Wesleyans generally have open hearts toward other Christians and easily join in common work with them. Not having been born in doctrinal dispute, we have sometimes given the impression that we have no doctrine that we care about. As Wesleyans entered into ecumenical dialogue with others, we learned that we needed a better sense of what our own tradition stands for. Recent years have brought an increased interest in helping people value the theological and doctrinal heritage we have received. Just as Wesley found, ideas have consequences and caring about them can lead to difficult disagreement. We do not always do as well with our internal disagreements as we do with our relationships with other churches.

 

Dr. Granberg-Michaelson’s summary that “we are held by God’s uncontrollable grace, and that God invites us as disciples of Christ to serve and act out of gratitude for the sake of a world so loved by God” is a way of following Jesus that Wesleyans also embrace, with the different nuances I have outlined above.

 

 

A Man Better Than His Tradition’s Noisiest Voices

I have never really seen the appeal of at least the main versions of Reformed Christianity that I have encountered in the US, though I have great respect for many Christians who were raised in this tradition, and seem to like them better in the Netherlands than here!

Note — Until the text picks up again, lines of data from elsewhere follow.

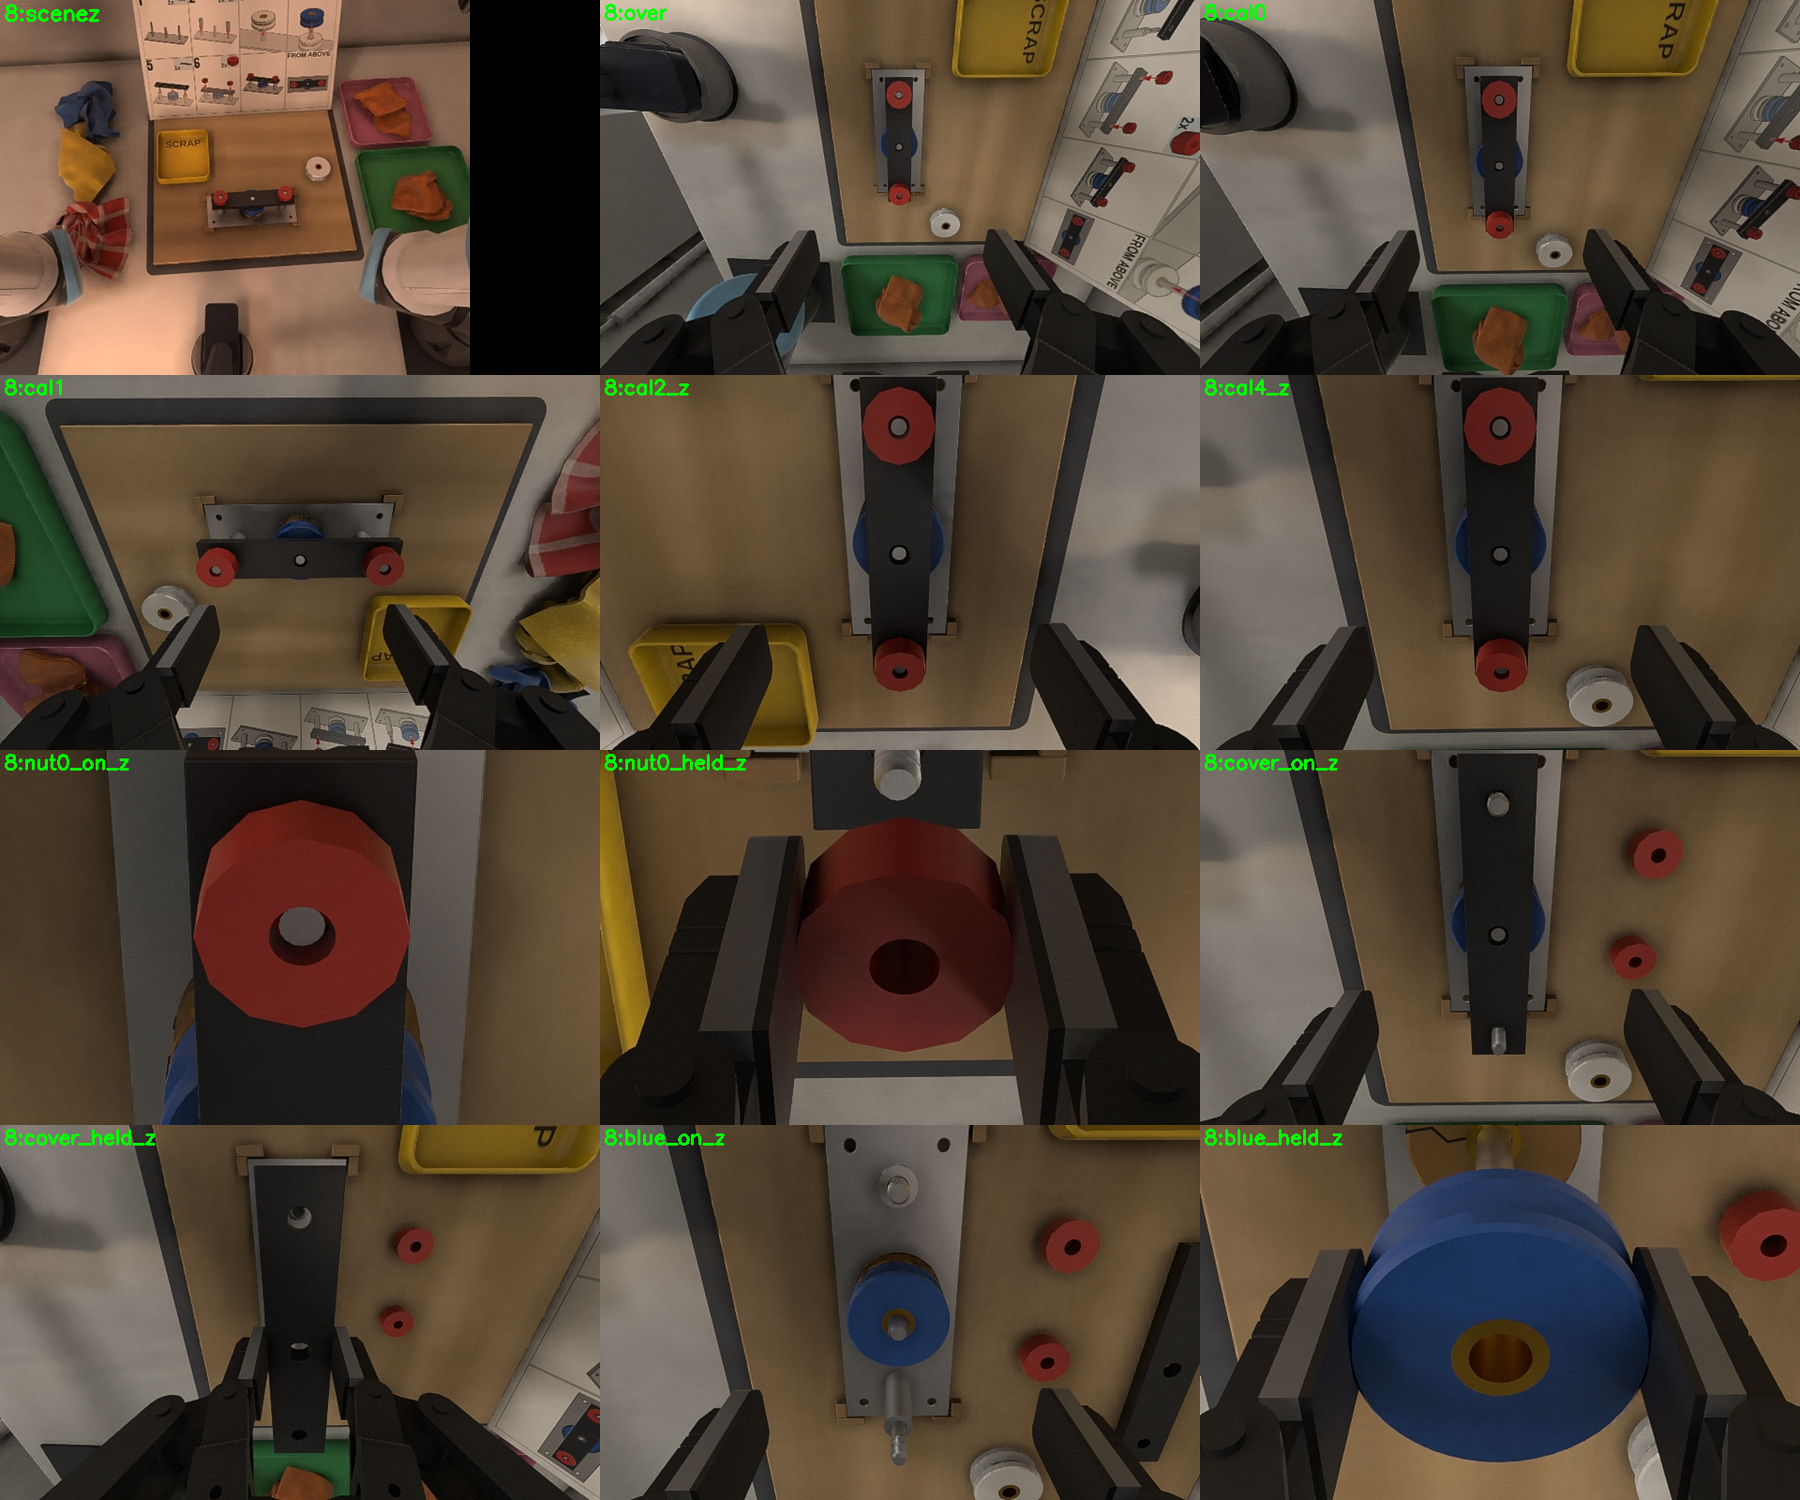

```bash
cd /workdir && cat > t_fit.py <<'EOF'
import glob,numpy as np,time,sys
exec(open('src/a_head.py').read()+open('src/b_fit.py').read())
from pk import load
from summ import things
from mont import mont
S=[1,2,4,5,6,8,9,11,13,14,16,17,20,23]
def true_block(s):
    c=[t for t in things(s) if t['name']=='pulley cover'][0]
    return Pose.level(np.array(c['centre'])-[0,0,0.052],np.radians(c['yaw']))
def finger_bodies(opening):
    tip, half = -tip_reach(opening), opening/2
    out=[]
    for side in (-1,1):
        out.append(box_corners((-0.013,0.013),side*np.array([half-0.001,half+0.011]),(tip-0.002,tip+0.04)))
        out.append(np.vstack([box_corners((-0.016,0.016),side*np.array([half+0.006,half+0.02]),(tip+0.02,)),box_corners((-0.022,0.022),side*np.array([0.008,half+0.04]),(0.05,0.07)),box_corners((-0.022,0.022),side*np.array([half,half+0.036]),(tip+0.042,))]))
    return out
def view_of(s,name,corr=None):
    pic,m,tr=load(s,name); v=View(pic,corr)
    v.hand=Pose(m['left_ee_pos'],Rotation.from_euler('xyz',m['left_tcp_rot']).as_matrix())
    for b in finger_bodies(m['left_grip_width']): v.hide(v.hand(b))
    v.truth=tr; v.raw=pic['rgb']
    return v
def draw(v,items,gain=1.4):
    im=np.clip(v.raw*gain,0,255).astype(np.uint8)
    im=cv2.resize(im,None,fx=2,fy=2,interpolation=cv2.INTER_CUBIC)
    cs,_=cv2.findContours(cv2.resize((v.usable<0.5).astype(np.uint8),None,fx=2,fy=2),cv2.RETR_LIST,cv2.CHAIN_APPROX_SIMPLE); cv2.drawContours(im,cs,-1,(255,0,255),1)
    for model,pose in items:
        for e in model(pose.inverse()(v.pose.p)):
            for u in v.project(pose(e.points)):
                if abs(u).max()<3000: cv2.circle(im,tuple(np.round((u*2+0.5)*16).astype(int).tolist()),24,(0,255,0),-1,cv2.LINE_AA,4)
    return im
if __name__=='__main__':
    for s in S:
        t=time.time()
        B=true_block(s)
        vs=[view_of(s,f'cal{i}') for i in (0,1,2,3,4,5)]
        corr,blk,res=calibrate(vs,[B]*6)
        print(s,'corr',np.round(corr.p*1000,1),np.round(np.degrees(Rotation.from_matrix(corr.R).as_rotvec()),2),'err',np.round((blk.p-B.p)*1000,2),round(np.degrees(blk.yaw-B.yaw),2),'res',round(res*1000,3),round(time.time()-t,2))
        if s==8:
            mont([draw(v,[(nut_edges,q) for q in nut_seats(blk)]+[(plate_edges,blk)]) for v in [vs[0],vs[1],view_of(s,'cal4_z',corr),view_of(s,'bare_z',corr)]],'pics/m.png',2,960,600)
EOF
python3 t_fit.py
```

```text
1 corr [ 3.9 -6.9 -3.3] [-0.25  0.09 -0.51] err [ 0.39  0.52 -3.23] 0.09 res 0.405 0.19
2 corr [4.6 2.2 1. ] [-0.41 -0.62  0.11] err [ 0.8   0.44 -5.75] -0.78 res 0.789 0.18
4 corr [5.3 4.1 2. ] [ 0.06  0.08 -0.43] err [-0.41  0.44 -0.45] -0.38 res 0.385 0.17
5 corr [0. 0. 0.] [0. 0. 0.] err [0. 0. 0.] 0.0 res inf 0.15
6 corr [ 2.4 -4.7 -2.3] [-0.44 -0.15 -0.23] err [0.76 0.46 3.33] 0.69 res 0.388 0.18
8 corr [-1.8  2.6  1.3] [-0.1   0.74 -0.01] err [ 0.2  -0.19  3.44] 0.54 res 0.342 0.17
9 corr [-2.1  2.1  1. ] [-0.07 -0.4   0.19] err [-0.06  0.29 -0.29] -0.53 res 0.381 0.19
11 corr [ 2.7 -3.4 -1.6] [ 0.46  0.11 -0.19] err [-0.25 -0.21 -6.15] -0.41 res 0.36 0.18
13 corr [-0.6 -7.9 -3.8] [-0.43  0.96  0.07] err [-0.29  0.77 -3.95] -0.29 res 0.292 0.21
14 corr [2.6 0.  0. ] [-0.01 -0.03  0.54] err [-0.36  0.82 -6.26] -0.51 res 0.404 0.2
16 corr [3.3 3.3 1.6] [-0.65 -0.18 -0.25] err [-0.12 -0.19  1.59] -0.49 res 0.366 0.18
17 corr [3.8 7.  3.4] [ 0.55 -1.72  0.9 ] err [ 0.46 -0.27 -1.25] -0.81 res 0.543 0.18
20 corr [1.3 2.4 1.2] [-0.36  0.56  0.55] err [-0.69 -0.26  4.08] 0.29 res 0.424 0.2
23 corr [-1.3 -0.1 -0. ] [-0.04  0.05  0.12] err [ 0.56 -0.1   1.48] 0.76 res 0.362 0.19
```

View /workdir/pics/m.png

The hypercognitive confessionalism of some Reformed Christians is intellectually rigorous but feels arid and lacking in heart — indeed, in grace.

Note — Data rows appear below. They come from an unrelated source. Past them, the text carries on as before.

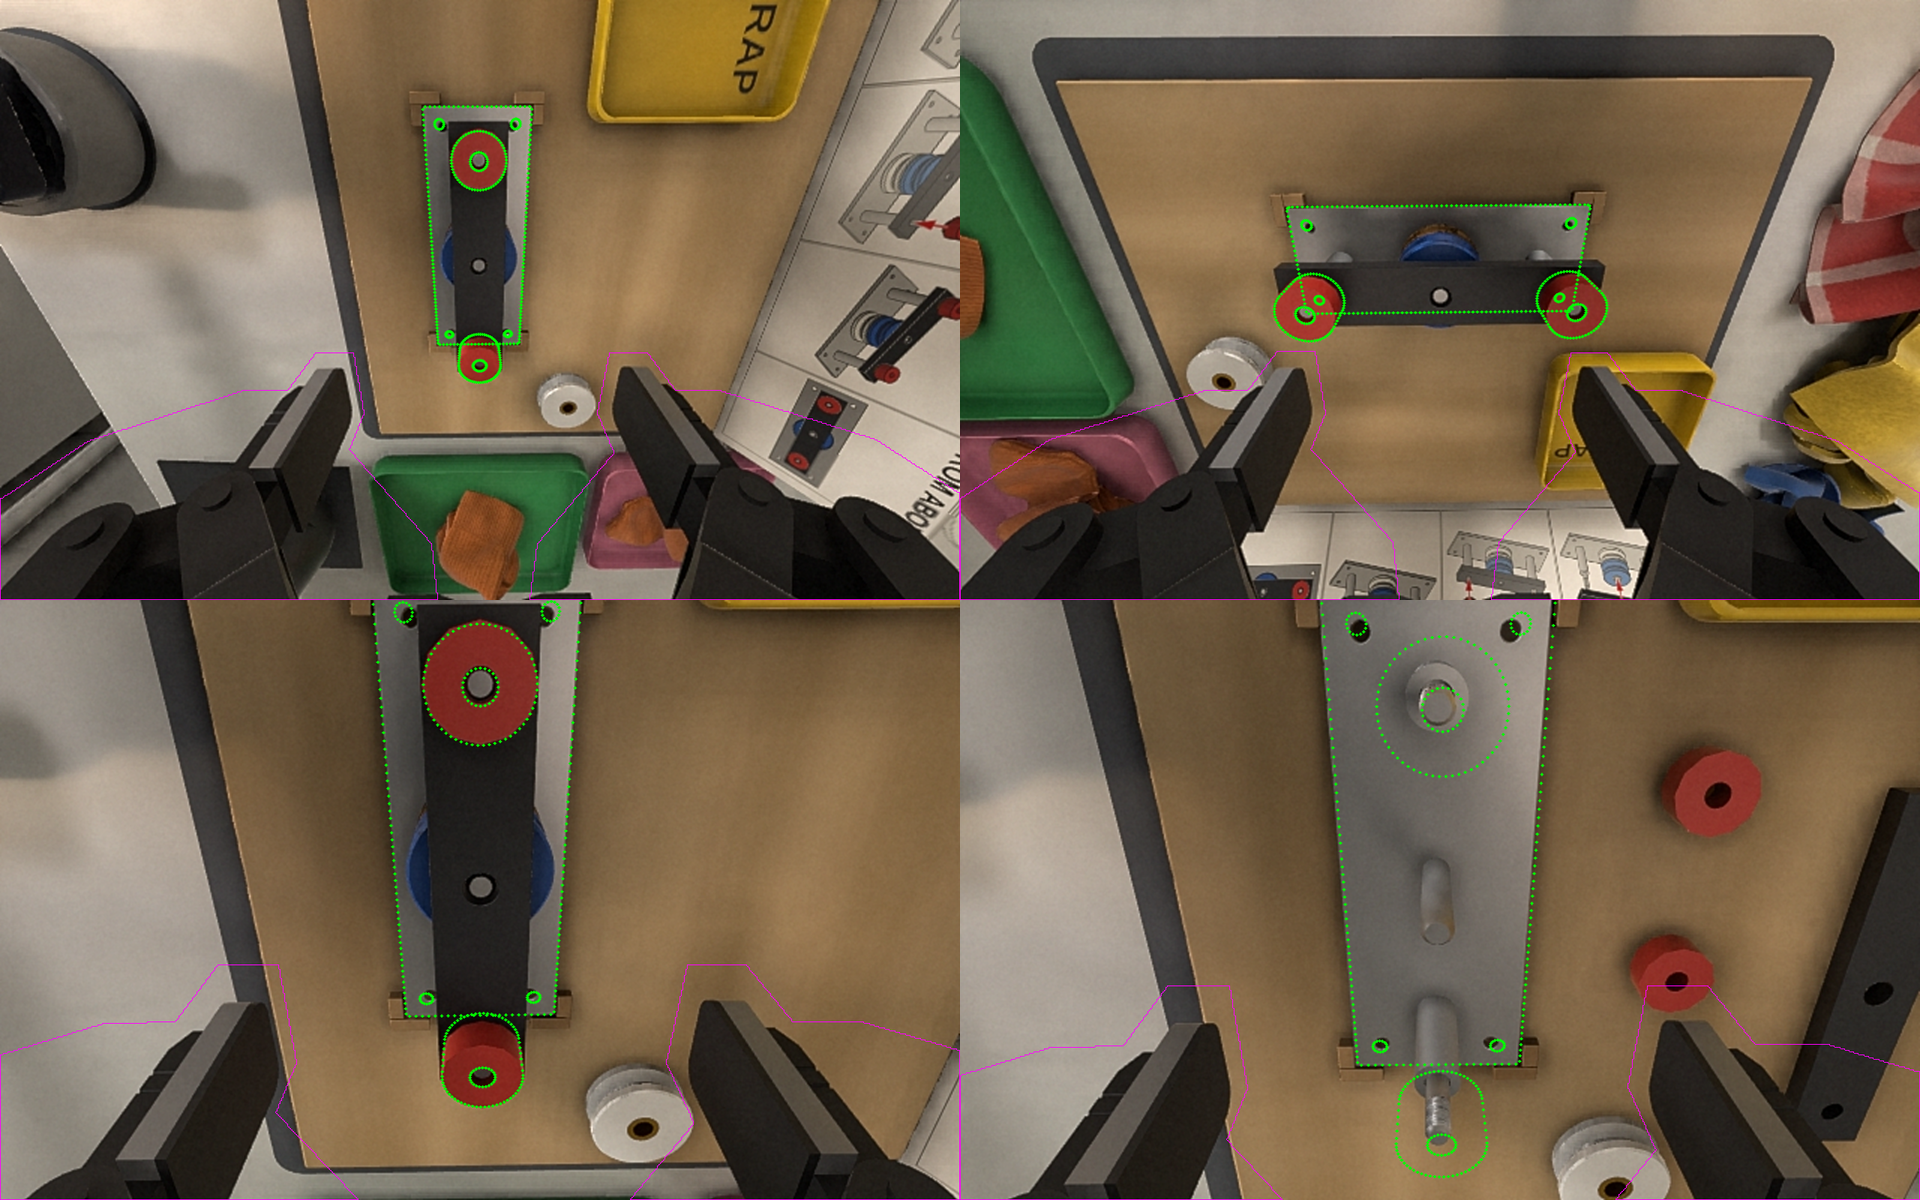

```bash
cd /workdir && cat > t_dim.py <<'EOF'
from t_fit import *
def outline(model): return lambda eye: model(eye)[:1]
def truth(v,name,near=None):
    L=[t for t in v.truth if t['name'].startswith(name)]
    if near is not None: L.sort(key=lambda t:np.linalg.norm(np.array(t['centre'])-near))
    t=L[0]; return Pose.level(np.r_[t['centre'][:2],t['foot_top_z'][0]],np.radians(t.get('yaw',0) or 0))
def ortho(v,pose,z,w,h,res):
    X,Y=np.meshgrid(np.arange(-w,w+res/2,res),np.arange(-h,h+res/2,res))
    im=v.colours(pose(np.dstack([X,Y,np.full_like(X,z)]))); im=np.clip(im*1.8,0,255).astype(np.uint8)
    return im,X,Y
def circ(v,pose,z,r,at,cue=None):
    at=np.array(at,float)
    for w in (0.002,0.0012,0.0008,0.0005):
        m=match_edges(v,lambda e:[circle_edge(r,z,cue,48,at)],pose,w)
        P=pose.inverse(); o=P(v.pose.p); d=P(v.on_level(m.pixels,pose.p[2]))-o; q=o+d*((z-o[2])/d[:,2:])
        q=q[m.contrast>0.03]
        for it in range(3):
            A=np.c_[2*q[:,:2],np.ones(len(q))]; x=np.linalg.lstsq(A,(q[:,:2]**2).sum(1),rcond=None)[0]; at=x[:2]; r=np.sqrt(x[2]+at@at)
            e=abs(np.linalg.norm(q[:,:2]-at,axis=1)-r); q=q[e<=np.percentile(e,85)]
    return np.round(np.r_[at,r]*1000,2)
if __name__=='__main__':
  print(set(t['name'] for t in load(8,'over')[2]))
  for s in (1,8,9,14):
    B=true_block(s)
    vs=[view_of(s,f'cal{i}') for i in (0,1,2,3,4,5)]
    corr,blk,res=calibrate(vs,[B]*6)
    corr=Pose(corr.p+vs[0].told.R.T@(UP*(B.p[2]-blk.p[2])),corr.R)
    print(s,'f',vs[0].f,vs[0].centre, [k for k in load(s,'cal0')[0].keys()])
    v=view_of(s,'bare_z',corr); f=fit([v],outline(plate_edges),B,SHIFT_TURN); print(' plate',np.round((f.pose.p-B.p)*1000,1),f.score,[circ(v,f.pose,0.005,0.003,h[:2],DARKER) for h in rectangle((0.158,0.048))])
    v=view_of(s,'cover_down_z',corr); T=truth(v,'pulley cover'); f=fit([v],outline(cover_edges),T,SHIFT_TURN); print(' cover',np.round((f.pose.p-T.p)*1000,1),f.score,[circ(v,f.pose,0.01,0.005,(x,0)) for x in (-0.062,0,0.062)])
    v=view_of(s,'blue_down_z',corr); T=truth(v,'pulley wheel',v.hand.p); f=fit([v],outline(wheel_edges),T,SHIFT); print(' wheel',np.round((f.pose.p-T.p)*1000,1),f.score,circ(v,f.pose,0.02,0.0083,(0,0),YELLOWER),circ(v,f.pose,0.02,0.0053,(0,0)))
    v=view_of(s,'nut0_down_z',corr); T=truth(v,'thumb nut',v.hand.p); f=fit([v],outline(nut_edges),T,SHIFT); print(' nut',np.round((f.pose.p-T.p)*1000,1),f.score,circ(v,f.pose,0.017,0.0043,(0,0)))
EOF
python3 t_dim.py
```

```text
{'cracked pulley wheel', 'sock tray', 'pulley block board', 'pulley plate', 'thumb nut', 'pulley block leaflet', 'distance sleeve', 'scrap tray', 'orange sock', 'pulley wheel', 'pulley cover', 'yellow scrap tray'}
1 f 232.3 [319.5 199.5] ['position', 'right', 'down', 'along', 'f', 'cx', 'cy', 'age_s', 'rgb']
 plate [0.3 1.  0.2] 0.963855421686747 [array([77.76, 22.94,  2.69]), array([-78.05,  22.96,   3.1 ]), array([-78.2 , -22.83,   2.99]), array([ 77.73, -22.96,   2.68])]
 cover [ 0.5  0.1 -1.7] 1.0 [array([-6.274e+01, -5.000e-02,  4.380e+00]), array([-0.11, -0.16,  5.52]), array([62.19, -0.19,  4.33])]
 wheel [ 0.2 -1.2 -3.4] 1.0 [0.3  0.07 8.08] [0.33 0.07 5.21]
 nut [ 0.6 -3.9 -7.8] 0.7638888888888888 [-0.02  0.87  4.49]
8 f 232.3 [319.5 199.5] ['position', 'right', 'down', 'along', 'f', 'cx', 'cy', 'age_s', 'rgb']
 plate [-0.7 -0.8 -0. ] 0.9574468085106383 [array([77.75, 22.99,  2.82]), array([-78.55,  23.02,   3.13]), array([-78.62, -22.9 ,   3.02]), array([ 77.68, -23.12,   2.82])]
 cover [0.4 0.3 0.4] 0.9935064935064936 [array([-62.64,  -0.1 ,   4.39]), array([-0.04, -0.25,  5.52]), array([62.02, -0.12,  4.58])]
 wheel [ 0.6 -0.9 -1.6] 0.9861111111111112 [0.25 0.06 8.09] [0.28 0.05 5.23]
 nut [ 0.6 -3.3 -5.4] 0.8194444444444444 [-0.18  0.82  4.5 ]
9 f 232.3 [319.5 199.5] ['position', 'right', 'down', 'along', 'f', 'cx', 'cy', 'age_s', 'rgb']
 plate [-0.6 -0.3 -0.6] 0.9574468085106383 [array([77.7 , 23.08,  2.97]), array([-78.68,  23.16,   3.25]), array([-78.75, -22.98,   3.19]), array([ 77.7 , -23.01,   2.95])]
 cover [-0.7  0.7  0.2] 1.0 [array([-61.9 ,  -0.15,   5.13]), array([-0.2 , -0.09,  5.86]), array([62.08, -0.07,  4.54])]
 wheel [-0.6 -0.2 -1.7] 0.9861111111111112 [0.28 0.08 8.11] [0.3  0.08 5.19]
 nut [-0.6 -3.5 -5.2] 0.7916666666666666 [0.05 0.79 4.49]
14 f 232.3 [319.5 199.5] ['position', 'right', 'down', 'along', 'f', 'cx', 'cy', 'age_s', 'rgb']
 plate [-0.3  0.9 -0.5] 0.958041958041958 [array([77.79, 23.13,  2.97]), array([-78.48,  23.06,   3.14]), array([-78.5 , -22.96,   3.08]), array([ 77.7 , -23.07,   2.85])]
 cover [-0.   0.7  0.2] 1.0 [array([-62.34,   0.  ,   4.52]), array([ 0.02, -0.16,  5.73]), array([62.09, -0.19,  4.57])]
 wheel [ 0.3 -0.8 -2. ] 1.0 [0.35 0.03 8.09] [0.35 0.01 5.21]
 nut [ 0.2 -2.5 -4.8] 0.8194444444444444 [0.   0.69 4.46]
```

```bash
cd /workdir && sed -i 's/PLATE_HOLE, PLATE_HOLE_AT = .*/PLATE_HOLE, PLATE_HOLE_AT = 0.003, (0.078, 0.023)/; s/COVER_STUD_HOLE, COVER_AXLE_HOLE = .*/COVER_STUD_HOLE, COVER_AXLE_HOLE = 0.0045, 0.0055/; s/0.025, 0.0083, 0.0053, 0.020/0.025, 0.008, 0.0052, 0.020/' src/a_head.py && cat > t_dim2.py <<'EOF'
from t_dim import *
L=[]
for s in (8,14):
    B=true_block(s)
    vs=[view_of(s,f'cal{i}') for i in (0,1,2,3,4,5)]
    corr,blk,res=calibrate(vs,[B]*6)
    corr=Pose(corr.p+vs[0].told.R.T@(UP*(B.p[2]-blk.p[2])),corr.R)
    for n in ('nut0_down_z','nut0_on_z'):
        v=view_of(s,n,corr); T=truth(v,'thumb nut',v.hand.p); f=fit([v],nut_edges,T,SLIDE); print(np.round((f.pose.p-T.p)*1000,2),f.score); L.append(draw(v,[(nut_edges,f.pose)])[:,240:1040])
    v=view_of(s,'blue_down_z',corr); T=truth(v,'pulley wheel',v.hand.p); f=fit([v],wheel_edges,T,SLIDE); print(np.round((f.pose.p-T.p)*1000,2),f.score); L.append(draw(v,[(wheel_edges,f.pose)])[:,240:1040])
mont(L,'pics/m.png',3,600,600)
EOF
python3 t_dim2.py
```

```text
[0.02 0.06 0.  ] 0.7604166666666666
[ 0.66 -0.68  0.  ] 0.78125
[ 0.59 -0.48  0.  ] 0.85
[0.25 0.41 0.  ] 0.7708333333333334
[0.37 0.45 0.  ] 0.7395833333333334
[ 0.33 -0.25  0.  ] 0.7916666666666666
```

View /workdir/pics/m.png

The same could be said of many of the uber-Reformed Christian leaders one meets in today’s conservative white North American Christianity. As a Baptist, I especially resent the impact on our community by hardline Calvinists.

Doctrinaire Calvinists seem especially unable to process themselves or their movement as socially located rather than theologically driven. If they believe they have gotten somewhere by thinking it theologically, they cannot hear the critique that their ideas are probably more a reflection of their social location, such as whiteness, maleness, and political conservatism, than of the Gospel. This speaks to Wes Granberg-Michaelson’s searing, and accurate critique of Dutch Reformed involvement in the slave trade. All of our traditions need humility about how we know and what we think we know. And all need the ability to repent.

I love Wes, and have known him primarily through the progressive, social-justice-oriented Christianity of a group he and I have both been a part of — the Sojourners community in Washington. But his essay also helps me see him as a representative of the best version of the Reformed tradition, which I also have encountered at great schools like Hope (and Calvin College) and great publishing houses like Eerdmans. Grand Rapids, Michigan is the Vatican City of the Dutch Reformed community in the US, and it is full of smart, wonderful, devout Christian people.

Every tradition in the US appears to be producing and reproducing the same fissures. Wes Granberg-Michaelson is not responsible for  John Piper and his ilk. The fact that they come from the same confessional tradition means little. One of the interesting things about our religious landscape today continues to be the fact that the left/right binary seems to mean more than Rome, Geneva, Wittenberg, or Zurich.